Goaltender Mike Smith did all he could to keep his team in the contest, stopping 41 shots, but his performance failed to inspire a lacklustre Phoenix offence.

"We just didn't create enough to give ourselves chances and good looks to put the puck on net," Smith said.

"Credit to them they did a good job of getting in our face and making it hard on us to get pucks back in their end, but when you're facing elimination like we are we've got to be more desperate than we showed tonight."

Coyotes coach Dave Tippett was disappointed with the display and even more annoyed with his team's inability to build on Smith's work between the pipes.

"We were just slow moving, we were slow out of the gate for whatever reason," he said. "It's not a lack of confidence, we should have confidence coming off some good home wins, but we didn't execute well, we didn't skate well and that's what you get when you don't execute and don't skate."

While it was only Phoenix's first regulation defeat in seven games, it was a critical loss.

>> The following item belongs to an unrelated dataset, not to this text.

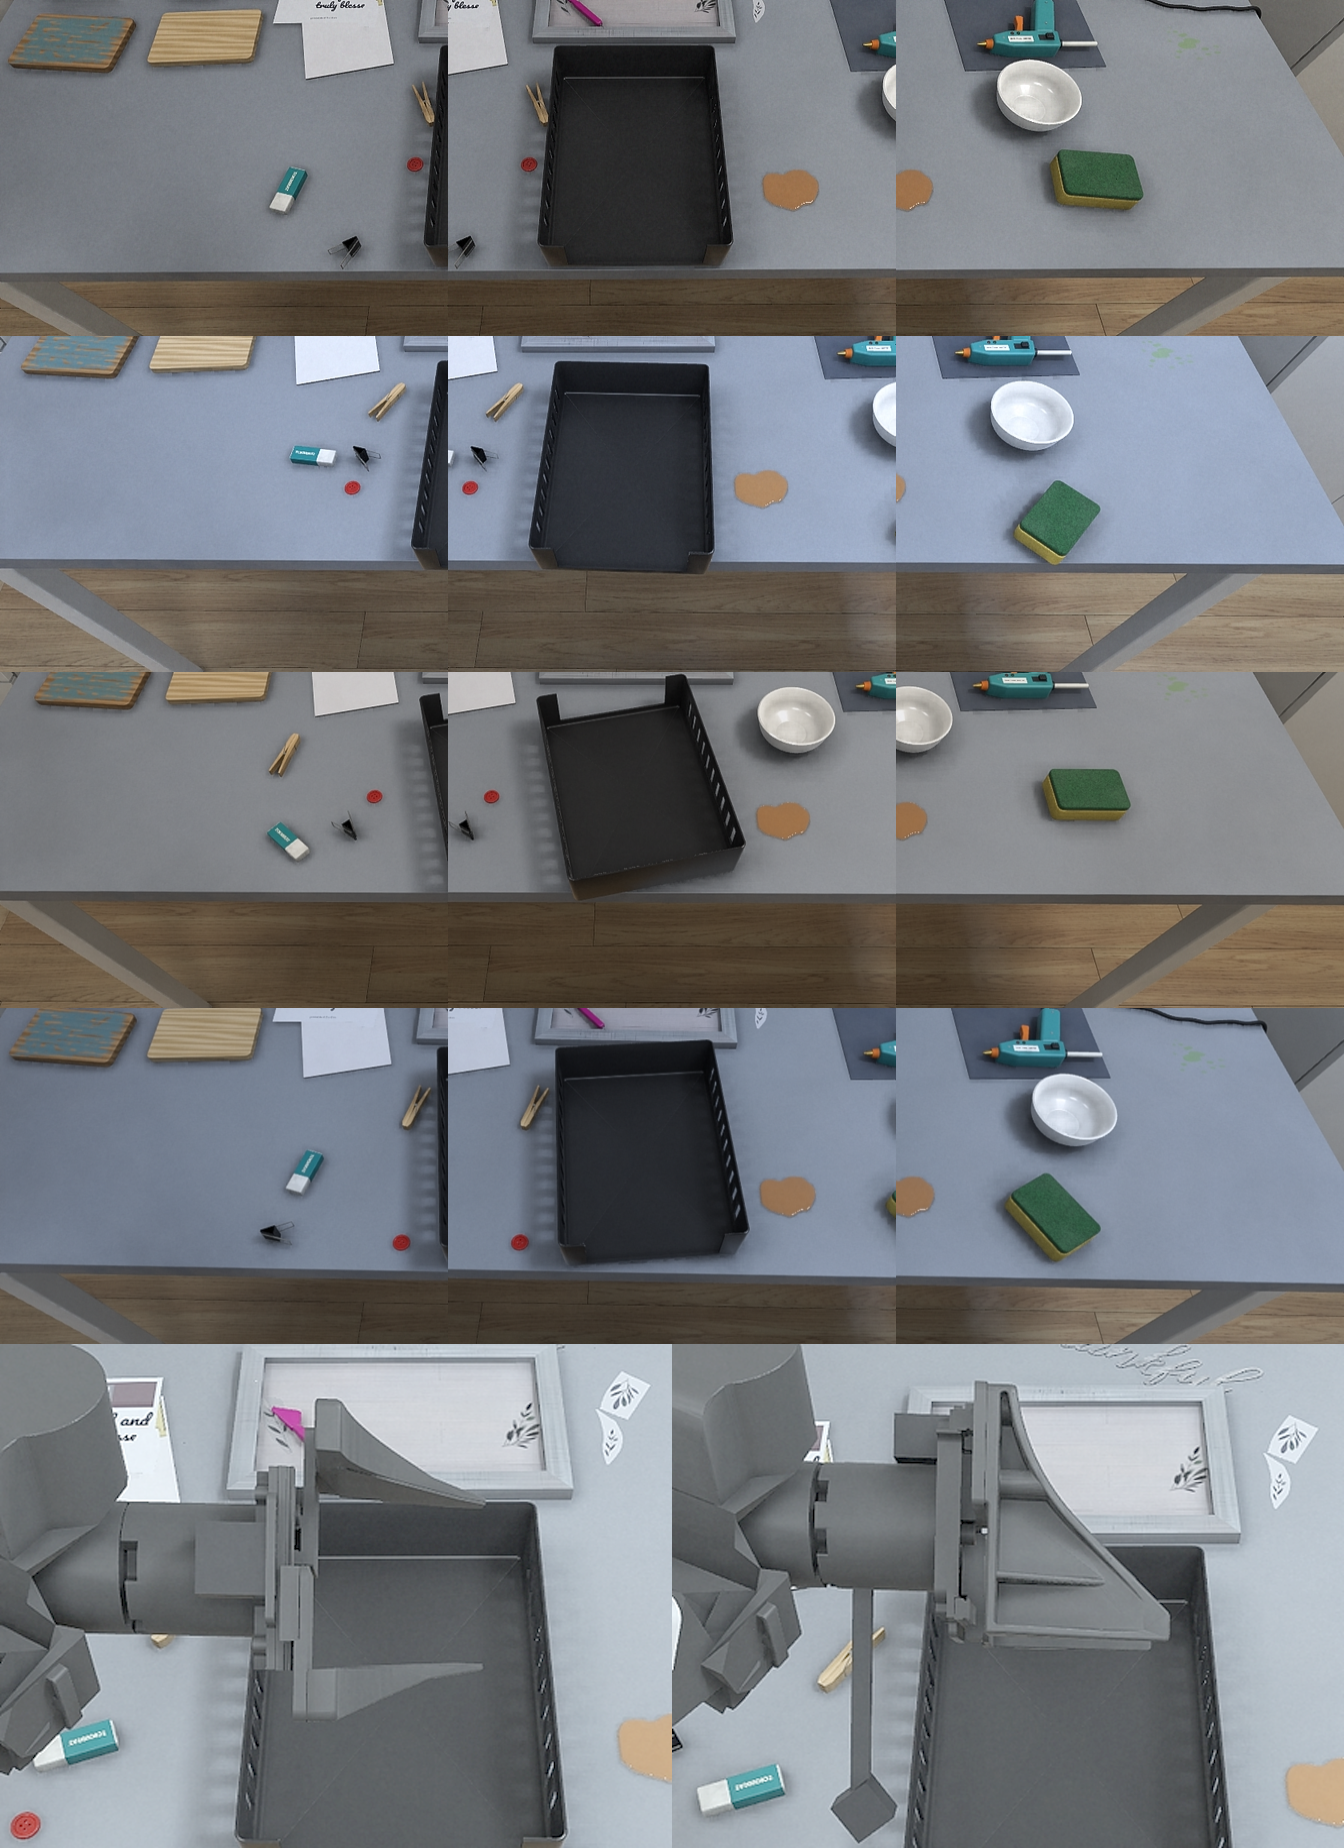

With only nine games remaining in the shortened season, the Coyotes still sit three points behind the eighth-placed Red Wings.

It may not appear to be a big gap, but six of Phoenix's remaining games are on the road and it has struggled outside Arizona, going 4-9-5.

"We haven't executed nearly as well on the road as we have at home," Tippett said.

"It's little plays getting made, it's playing a sound game and we just haven't been able to get enough people to get up to snuff like they are at home."

Added Coyotes captain Shane Doan: "We've just got to get back to playing the way we've been playing for the last six or seven games and give ourselves a chance.

"Obviously it makes the next two on the road (against Edmonton and Calgary) that much more important."